In some ways society has progressed, it is less prevalent but by no means gone. In my private life things are the same. I am always conscious of where I am and who is around me. I often feel unable to ‘relax’ in public spaces and show any affection towards my partner.

Covert homophobia happens all the time, I am sure this is the same for covert racism. I have been seated out of turn at restaurants, I have been threatened when I held my partners hand. Then there are the more serious examples including a man shouting ‘I just need the right man to show me how it is done – then I wouldn’t be a lesbian. I am not sure if he meant it to be a harrowing threat, but that is how it felt. The world is a smaller place for me, there are several countries, I cannot visit or teach in. There are still countries where being gay is punishable by death. Ticking the box is not an easy decision, previous homophobic incidents scar in the same way as any other discrimination. It cannot be easily erased. So I ask you to think about the following:    

When you get an application from somebody who has ticked the box, understand how much this person may have agonised over this.

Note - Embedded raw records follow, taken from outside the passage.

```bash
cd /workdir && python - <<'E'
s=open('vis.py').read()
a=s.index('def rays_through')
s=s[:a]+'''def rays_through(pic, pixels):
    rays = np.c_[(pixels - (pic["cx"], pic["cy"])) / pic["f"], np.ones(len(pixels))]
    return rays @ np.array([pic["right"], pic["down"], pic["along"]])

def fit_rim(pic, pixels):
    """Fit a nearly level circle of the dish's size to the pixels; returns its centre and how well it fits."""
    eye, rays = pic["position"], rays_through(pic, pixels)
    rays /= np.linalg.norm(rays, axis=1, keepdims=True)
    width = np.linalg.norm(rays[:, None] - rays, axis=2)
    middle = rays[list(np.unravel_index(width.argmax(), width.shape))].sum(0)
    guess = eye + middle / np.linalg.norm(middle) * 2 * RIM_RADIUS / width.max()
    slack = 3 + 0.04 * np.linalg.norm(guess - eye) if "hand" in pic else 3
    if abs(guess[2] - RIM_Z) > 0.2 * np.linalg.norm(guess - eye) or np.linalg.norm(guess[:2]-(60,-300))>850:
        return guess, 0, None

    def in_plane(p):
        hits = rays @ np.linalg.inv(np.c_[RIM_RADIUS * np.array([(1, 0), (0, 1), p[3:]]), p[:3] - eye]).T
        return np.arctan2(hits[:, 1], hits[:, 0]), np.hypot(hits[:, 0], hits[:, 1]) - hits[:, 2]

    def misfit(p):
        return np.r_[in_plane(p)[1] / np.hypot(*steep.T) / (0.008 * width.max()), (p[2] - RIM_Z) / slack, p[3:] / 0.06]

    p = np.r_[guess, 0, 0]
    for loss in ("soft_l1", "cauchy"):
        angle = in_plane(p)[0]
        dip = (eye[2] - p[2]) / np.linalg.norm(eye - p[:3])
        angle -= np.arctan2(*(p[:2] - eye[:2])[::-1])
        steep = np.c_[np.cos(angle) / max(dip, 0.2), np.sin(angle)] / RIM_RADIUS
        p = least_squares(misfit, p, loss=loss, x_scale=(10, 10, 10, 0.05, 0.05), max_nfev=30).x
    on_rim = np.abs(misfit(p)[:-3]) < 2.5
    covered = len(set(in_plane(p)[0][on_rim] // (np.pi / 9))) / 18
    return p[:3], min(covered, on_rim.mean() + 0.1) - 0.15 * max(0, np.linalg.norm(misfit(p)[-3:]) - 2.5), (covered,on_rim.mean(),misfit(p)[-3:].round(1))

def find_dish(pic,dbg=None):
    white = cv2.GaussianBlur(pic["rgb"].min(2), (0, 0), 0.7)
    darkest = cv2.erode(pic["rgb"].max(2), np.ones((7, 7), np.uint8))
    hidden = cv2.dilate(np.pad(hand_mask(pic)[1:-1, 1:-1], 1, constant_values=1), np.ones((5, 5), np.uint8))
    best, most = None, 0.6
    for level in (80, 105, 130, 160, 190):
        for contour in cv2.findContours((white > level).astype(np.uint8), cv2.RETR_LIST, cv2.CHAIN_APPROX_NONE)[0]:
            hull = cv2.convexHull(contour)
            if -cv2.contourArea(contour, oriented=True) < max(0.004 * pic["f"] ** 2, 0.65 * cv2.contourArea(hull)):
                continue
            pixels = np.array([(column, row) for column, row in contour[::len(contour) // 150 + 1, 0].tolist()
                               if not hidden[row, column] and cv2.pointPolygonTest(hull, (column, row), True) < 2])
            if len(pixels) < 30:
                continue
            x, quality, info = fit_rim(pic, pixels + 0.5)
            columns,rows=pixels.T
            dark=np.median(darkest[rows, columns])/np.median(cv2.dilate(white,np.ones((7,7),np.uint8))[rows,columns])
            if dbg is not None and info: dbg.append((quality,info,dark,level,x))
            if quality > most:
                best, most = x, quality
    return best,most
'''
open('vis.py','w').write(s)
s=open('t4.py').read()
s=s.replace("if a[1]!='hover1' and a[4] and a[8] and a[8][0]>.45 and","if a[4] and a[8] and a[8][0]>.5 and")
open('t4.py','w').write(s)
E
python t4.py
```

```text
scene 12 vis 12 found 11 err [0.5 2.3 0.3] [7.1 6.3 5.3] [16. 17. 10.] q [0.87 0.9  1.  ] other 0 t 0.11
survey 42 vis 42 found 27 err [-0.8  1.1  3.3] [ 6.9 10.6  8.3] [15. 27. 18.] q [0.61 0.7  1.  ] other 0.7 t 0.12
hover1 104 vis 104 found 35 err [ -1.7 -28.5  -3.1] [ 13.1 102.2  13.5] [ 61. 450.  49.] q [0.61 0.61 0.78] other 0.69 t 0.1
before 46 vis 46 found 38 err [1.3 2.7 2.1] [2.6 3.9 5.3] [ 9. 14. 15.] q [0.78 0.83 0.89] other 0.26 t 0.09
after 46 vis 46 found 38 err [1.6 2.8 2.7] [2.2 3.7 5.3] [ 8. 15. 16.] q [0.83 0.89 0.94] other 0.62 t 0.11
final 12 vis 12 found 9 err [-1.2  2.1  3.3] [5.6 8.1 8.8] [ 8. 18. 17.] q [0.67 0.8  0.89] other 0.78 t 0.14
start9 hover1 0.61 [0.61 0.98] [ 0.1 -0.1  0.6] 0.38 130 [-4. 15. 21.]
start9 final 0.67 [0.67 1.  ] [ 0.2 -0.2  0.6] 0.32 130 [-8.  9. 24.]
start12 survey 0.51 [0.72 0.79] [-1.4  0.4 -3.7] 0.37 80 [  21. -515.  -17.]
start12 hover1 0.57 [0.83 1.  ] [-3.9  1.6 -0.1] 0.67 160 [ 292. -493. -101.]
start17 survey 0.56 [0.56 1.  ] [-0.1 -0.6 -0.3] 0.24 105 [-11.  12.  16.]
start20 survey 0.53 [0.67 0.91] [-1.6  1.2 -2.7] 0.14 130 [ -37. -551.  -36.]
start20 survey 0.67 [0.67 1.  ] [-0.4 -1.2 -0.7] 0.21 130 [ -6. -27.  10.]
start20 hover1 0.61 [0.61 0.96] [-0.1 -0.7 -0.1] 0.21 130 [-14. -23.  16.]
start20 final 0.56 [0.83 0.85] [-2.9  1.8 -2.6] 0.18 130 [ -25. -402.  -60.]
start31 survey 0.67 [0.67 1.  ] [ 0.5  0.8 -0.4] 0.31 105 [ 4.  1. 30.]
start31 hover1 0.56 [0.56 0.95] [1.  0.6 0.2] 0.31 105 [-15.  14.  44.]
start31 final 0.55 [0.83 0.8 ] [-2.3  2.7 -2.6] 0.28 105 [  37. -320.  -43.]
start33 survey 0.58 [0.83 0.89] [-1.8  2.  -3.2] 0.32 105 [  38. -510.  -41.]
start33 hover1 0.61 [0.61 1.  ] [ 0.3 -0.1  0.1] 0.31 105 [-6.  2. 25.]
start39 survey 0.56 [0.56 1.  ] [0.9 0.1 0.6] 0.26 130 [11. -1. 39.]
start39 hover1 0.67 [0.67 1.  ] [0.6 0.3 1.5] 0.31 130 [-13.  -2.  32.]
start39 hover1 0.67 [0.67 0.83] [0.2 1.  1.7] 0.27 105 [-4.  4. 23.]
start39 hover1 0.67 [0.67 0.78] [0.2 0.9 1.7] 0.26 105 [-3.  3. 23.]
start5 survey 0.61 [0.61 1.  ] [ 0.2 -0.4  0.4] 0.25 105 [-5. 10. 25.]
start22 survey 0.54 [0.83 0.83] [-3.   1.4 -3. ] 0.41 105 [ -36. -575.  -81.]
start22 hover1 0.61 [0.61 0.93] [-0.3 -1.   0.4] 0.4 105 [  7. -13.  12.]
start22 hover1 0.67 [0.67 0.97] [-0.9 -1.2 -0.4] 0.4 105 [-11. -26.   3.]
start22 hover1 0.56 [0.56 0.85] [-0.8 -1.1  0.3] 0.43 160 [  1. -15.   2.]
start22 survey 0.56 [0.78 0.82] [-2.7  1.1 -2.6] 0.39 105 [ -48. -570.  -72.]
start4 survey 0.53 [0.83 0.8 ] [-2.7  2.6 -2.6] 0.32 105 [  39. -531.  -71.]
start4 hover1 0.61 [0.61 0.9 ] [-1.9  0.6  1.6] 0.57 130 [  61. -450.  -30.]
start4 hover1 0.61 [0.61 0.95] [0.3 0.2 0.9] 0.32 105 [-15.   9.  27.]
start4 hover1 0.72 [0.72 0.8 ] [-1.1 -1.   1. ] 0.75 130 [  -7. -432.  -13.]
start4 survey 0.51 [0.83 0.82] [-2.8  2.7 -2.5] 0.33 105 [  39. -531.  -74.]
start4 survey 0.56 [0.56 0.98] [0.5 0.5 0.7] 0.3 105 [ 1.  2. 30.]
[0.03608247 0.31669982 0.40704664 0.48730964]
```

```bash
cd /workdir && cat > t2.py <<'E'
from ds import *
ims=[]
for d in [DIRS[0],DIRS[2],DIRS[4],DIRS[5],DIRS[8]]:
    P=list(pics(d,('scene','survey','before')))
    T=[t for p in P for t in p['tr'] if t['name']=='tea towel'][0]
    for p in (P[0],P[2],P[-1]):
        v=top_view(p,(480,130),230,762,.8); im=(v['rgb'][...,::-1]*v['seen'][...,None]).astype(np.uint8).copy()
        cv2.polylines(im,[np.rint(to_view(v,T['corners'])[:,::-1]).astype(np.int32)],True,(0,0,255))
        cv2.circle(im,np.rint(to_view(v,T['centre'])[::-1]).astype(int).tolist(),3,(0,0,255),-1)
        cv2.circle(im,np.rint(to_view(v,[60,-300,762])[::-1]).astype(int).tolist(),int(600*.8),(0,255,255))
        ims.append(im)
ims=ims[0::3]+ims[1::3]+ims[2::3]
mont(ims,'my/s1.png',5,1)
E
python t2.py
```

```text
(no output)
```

Try to think about new members of staff who are gay and go out of your way to support them as much as you can, covert homophobia is still around and may well be present in your staffroom when you are not there.
Don’t be too keen to join the ‘it doesn’t happen in this day and age’ band wagon, as it does.
You should consider if not being homophobic is enough. Being anti-homophobic and acting as an ally and an advocate at all times is the only way to counteract the covert homophobia that is still there under the surface.